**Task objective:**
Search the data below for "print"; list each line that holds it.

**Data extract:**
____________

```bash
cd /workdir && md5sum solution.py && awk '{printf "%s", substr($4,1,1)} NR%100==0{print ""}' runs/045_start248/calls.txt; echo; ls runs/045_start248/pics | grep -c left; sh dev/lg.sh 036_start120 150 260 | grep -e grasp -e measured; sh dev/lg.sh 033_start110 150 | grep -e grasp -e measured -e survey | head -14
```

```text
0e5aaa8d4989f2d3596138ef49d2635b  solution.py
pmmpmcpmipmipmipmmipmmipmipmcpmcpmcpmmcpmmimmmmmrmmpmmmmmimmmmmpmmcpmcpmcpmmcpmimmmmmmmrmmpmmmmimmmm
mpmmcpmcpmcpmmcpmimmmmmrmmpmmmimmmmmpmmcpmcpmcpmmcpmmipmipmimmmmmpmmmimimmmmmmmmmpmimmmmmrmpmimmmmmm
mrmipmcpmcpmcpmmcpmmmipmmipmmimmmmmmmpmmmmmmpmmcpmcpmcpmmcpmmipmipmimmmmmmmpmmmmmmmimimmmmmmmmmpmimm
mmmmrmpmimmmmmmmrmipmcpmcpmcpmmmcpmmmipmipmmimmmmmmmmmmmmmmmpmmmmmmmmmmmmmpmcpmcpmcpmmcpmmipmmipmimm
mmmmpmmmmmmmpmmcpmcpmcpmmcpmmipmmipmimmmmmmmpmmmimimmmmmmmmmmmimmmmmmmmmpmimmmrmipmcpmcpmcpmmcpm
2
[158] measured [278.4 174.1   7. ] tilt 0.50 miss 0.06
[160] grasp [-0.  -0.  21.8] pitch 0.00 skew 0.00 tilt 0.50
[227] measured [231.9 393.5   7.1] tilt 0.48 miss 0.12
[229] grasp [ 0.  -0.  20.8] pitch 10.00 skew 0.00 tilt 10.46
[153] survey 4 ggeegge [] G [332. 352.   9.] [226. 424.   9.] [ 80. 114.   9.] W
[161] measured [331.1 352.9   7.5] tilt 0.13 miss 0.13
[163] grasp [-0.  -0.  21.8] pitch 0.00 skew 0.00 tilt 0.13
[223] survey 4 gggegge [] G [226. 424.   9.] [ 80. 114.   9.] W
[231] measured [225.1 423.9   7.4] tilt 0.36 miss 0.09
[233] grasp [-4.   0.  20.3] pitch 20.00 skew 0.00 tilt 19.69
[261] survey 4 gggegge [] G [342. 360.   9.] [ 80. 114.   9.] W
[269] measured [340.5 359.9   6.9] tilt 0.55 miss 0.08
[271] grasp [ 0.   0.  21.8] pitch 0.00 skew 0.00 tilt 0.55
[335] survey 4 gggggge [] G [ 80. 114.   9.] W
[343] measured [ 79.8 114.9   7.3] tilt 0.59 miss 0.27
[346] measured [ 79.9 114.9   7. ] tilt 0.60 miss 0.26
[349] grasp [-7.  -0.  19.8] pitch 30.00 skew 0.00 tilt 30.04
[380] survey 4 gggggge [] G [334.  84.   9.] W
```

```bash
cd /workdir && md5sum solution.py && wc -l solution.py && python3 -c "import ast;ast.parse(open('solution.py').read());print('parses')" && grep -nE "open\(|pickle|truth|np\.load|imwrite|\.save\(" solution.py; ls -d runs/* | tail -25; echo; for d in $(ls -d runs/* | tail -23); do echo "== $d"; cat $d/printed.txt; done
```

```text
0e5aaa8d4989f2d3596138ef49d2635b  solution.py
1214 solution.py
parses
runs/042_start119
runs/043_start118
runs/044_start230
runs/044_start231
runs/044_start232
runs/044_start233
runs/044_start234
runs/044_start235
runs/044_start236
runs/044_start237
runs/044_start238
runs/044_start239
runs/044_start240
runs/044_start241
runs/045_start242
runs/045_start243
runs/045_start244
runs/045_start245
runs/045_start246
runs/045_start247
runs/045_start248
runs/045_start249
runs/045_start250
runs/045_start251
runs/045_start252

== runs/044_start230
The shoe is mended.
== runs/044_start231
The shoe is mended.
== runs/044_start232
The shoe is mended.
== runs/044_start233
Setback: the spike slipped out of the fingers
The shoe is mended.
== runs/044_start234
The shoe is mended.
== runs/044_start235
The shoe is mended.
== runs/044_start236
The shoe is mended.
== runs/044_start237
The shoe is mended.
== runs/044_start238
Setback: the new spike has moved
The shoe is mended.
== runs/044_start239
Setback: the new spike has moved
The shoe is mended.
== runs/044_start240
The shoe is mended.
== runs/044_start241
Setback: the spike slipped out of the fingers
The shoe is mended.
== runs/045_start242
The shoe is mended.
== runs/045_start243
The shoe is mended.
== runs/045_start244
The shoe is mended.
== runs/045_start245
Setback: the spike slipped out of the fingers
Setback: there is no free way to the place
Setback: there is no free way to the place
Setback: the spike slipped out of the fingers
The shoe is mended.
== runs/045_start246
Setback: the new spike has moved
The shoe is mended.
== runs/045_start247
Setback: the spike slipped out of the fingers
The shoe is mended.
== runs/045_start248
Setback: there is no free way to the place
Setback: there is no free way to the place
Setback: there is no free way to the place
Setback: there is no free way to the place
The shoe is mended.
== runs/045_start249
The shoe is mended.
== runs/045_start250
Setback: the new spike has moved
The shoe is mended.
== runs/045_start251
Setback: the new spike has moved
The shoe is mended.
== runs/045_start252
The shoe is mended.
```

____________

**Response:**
cd /workdir && md5sum solution.py && awk '{printf "%s", substr($4,1,1)} NR%100==0{print ""}' runs/045_start248/calls.txt; echo; ls runs/045_start248/pics | grep -c left; sh dev/lg.sh 036_start120 150 260 | grep -e grasp -e measured; sh dev/lg.sh 033_start110 150 | grep -e grasp -e measured -e survey | head -14
cd /workdir && md5sum solution.py && wc -l solution.py && python3 -c "import ast;ast.parse(open('solution.py').read());print('parses')" && grep -nE "open\(|pickle|truth|np\.load|imwrite|\.save\(" solution.py; ls -d runs/* | tail -25; echo; for d in $(ls -d runs/* | tail -23); do echo "== $d"; cat $d/printed.txt; done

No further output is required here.